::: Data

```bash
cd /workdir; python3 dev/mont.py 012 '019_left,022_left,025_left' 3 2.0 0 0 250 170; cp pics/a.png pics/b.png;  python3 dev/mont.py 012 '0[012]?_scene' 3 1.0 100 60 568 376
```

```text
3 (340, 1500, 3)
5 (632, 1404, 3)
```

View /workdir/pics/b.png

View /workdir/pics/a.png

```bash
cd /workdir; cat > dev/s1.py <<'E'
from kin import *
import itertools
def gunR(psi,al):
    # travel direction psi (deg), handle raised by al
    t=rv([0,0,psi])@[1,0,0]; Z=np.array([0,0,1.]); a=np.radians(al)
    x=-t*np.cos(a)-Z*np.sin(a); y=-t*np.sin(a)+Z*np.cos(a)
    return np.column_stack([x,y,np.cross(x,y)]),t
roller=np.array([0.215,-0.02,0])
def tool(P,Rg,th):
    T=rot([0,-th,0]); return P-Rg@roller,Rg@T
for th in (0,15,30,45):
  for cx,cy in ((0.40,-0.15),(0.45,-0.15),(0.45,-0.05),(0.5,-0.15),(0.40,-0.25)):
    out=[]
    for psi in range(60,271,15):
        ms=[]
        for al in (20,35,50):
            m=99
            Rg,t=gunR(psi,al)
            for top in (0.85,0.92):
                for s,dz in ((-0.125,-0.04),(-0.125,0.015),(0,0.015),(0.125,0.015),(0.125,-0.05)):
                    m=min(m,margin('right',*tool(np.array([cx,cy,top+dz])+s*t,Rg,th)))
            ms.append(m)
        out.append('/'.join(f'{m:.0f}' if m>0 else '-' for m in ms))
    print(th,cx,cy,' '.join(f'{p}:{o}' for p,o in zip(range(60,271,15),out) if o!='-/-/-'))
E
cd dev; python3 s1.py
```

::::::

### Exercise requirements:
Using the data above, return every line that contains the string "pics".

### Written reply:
cd /workdir; python3 dev/mont.py 012 '019_left,022_left,025_left' 3 2.0 0 0 250 170; cp pics/a.png pics/b.png;  python3 dev/mont.py 012 '0[012]?_scene' 3 1.0 100 60 568 376
View /workdir/pics/b.png
View /workdir/pics/a.png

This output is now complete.